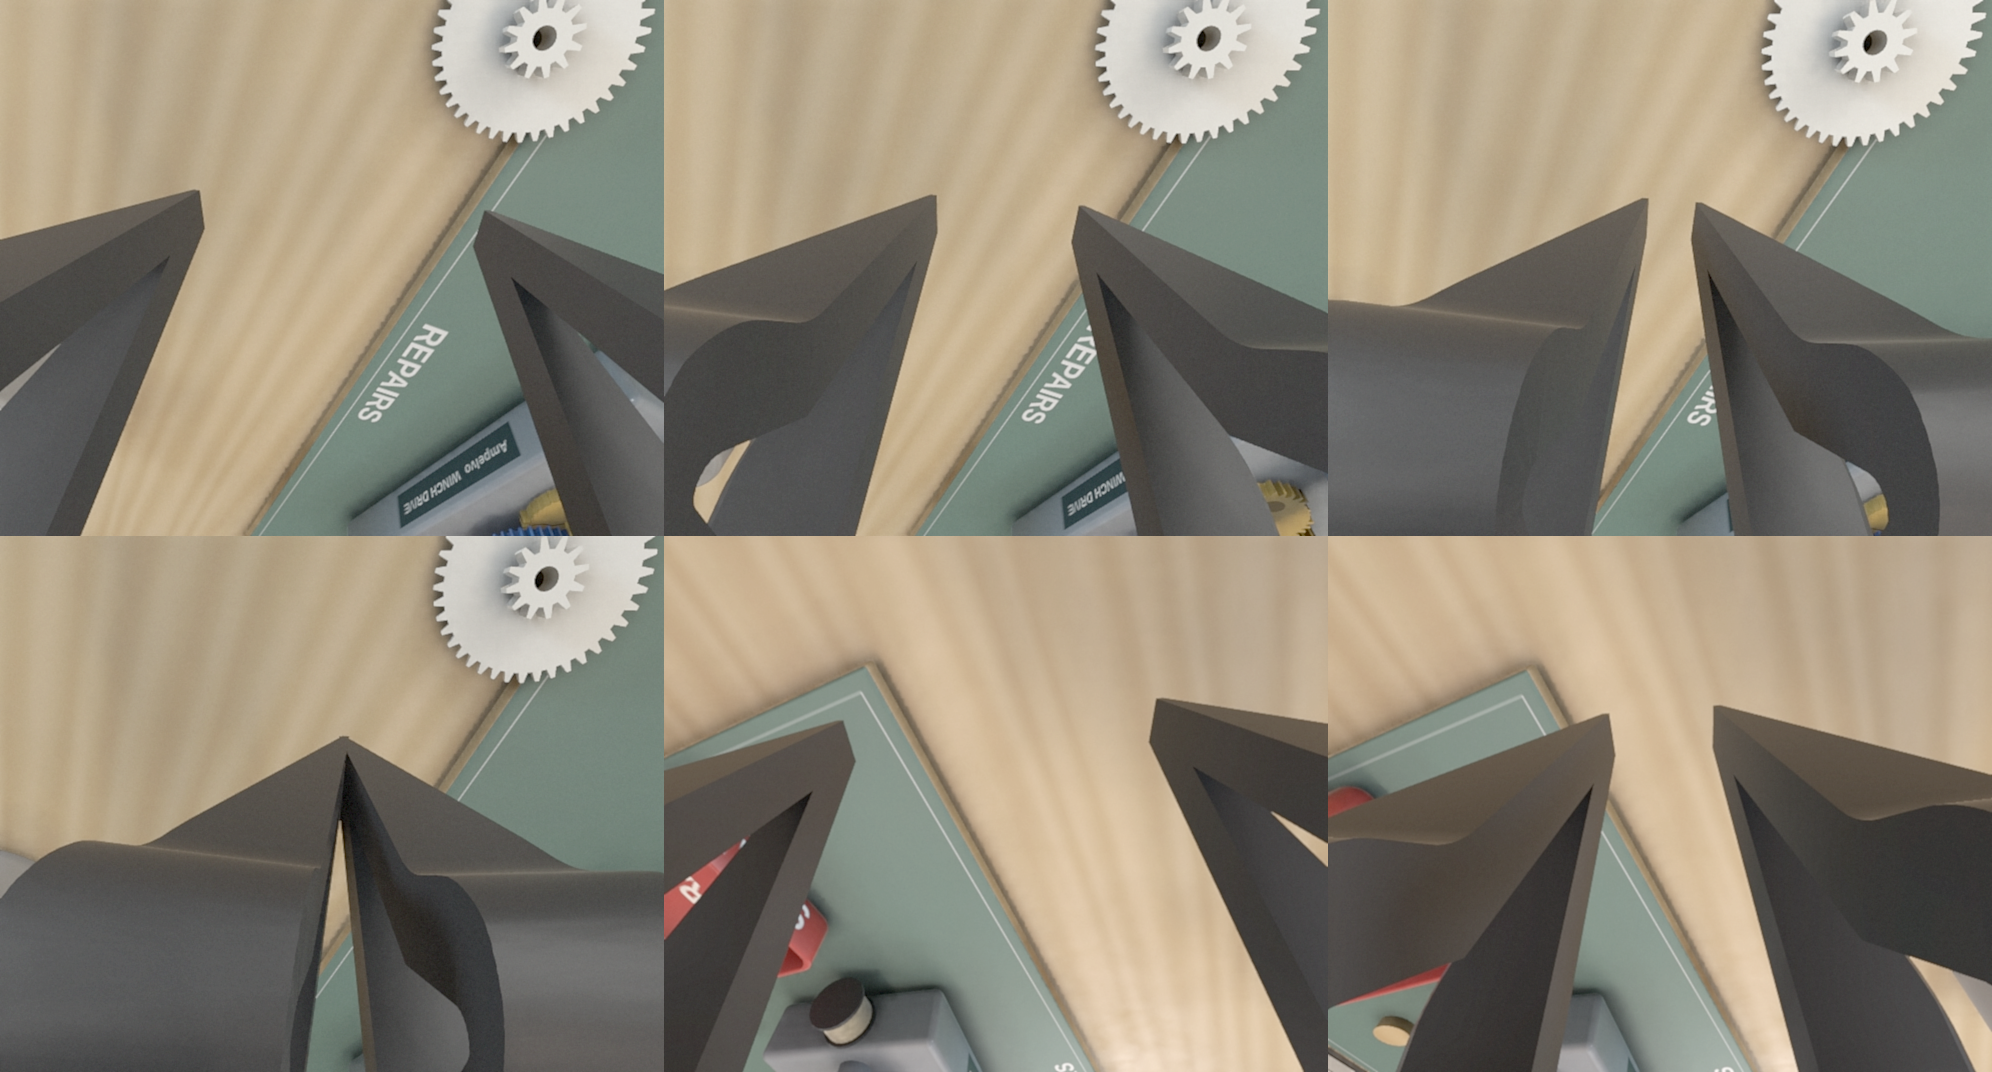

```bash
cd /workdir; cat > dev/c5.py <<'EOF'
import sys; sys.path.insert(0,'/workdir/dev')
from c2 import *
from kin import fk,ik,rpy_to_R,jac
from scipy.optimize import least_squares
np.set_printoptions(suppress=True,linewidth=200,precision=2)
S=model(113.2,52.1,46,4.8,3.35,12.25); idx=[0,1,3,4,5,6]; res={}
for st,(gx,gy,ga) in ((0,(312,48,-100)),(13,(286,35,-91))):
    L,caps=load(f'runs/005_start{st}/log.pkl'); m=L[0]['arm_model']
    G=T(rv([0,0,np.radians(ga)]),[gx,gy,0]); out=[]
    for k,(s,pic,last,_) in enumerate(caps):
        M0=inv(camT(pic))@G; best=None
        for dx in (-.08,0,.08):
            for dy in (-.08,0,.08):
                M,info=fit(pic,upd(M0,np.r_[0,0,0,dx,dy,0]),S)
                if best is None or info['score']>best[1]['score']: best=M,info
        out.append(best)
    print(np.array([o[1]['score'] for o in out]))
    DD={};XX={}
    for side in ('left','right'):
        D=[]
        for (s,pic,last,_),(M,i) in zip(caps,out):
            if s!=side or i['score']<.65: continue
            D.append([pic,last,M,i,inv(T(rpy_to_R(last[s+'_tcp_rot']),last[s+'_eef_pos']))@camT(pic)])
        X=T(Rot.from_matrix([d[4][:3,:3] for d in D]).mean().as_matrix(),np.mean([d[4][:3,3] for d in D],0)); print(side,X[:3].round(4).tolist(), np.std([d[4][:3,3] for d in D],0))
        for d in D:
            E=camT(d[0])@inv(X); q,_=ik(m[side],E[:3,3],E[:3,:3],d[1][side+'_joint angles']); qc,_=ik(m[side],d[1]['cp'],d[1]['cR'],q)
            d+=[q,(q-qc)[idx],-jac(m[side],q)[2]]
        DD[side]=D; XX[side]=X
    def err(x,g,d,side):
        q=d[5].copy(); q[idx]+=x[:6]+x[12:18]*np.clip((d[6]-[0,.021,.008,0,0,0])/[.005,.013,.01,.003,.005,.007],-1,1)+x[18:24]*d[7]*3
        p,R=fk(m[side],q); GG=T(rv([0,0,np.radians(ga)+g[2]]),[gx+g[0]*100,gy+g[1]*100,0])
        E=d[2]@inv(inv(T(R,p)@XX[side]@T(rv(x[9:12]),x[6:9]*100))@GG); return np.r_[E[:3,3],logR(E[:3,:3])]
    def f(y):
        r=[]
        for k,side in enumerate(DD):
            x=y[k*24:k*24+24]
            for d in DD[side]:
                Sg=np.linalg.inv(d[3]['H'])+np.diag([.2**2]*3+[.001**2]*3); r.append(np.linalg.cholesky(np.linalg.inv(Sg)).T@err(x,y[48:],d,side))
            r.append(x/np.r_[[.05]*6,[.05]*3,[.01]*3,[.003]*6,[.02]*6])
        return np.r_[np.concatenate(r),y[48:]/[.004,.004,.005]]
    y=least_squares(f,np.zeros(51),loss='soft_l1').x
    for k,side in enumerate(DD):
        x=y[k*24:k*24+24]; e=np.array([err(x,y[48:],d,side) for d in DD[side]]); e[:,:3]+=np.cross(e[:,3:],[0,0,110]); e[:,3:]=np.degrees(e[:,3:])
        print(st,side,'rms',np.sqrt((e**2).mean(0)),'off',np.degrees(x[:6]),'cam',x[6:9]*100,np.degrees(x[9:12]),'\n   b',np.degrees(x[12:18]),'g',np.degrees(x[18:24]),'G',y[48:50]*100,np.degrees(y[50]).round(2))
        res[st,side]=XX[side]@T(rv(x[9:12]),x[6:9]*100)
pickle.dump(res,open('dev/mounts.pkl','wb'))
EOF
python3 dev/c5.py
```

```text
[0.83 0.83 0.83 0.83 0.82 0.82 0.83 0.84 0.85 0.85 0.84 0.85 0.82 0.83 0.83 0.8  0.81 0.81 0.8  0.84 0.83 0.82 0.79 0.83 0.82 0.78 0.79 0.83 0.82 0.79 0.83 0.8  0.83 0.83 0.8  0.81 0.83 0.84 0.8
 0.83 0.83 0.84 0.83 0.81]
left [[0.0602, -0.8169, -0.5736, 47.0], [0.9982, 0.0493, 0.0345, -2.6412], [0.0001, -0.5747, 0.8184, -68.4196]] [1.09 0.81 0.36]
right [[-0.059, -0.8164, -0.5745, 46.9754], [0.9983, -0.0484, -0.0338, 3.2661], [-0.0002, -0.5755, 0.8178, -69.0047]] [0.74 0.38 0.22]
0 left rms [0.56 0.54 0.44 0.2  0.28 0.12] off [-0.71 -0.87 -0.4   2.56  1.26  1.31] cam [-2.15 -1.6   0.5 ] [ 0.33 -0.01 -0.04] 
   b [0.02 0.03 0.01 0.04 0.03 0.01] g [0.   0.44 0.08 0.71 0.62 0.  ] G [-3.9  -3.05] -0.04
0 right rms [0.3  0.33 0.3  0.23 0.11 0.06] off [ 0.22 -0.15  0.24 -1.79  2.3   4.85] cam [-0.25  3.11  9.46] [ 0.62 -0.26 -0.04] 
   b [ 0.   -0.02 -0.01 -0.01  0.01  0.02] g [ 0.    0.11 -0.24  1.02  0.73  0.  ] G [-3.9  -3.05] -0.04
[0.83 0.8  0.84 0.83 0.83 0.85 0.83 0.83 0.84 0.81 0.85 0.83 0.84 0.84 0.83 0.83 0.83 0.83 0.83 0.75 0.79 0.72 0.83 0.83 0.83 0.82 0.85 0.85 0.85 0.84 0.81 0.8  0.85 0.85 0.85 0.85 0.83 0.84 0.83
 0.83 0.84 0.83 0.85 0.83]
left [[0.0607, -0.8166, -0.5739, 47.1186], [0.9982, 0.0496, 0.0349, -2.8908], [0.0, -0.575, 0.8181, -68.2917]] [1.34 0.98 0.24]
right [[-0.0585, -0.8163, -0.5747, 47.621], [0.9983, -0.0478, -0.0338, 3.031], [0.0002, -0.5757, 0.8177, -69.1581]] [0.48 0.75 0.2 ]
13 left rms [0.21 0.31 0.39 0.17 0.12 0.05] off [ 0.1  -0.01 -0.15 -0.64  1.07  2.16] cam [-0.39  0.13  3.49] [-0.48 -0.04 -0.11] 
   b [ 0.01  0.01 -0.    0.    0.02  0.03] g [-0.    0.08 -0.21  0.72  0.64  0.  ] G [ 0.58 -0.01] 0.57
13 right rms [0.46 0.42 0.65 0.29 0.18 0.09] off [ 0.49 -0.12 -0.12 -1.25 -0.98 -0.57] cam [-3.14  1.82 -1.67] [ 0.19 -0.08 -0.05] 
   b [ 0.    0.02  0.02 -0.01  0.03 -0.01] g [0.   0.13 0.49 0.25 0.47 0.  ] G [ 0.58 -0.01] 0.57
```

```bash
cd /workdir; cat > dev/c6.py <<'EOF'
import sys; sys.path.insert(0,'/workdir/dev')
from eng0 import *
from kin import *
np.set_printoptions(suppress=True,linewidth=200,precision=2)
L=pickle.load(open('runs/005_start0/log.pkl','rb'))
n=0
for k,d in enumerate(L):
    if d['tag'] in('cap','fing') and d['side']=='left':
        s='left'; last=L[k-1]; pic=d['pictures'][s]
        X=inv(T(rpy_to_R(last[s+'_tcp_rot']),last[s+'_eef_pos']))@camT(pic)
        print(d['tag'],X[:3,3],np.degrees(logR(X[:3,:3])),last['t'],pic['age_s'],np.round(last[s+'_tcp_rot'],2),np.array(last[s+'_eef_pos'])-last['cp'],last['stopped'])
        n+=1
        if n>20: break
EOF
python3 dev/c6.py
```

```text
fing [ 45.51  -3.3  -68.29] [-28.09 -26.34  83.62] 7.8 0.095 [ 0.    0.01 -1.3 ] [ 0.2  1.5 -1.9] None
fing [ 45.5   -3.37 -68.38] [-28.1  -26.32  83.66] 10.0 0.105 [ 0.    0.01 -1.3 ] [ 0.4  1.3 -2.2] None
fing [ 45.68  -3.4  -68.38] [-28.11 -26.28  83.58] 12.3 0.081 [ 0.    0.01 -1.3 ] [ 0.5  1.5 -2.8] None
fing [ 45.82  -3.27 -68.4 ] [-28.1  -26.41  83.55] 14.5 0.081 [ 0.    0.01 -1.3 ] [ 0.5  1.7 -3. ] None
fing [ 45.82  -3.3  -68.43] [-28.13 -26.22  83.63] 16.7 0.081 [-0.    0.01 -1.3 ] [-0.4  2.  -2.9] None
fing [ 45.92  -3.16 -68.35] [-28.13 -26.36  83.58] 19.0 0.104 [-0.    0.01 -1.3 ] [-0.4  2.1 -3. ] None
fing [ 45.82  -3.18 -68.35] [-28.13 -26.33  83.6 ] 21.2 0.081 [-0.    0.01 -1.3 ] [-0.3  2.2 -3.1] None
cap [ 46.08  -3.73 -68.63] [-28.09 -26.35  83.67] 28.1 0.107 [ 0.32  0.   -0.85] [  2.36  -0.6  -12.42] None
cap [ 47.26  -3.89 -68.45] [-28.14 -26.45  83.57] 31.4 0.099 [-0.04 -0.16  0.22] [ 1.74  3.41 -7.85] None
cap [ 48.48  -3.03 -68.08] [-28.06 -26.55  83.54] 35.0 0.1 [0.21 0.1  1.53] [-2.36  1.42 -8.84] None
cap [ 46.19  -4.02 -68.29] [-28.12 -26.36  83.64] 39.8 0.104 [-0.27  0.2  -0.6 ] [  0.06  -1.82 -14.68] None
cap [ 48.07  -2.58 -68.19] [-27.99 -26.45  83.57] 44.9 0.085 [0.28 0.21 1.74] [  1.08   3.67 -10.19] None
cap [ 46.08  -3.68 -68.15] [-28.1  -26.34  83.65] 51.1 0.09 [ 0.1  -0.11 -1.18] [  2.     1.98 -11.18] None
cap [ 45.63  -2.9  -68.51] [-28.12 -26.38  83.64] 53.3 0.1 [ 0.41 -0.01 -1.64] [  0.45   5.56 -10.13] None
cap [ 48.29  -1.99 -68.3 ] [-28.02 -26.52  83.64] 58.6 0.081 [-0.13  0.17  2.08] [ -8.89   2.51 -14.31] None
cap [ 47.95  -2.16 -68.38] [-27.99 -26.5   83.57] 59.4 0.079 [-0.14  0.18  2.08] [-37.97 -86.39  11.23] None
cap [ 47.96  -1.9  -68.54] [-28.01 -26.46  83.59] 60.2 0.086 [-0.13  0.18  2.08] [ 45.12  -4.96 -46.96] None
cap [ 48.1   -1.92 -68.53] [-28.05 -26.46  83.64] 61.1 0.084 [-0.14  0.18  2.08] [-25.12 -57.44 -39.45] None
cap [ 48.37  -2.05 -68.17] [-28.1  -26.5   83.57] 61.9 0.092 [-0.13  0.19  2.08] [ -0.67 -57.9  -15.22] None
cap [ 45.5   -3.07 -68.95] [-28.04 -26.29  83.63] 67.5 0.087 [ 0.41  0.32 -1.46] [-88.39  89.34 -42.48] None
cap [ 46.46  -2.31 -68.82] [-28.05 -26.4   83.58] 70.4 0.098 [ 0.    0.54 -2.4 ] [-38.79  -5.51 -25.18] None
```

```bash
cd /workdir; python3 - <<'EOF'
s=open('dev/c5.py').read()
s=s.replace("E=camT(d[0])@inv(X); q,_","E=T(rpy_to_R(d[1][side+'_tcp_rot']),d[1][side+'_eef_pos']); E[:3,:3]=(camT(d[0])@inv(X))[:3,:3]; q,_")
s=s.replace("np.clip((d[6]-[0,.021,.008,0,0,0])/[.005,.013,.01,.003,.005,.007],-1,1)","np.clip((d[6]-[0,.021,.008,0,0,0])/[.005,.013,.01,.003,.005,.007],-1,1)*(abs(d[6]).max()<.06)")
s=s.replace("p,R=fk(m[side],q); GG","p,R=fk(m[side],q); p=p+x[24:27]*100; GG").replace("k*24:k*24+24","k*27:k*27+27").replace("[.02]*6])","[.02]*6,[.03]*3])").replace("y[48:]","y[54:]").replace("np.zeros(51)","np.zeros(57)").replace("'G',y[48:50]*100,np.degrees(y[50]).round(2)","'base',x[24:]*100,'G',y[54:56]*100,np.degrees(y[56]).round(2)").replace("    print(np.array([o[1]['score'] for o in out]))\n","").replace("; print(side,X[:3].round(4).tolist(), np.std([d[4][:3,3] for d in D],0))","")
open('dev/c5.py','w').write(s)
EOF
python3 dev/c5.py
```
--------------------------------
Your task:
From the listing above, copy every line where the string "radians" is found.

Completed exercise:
    G=T(rv([0,0,np.radians(ga)]),[gx,gy,0]); out=[]
        p,R=fk(m[side],q); GG=T(rv([0,0,np.radians(ga)+g[2]]),[gx+g[0]*100,gy+g[1]*100,0])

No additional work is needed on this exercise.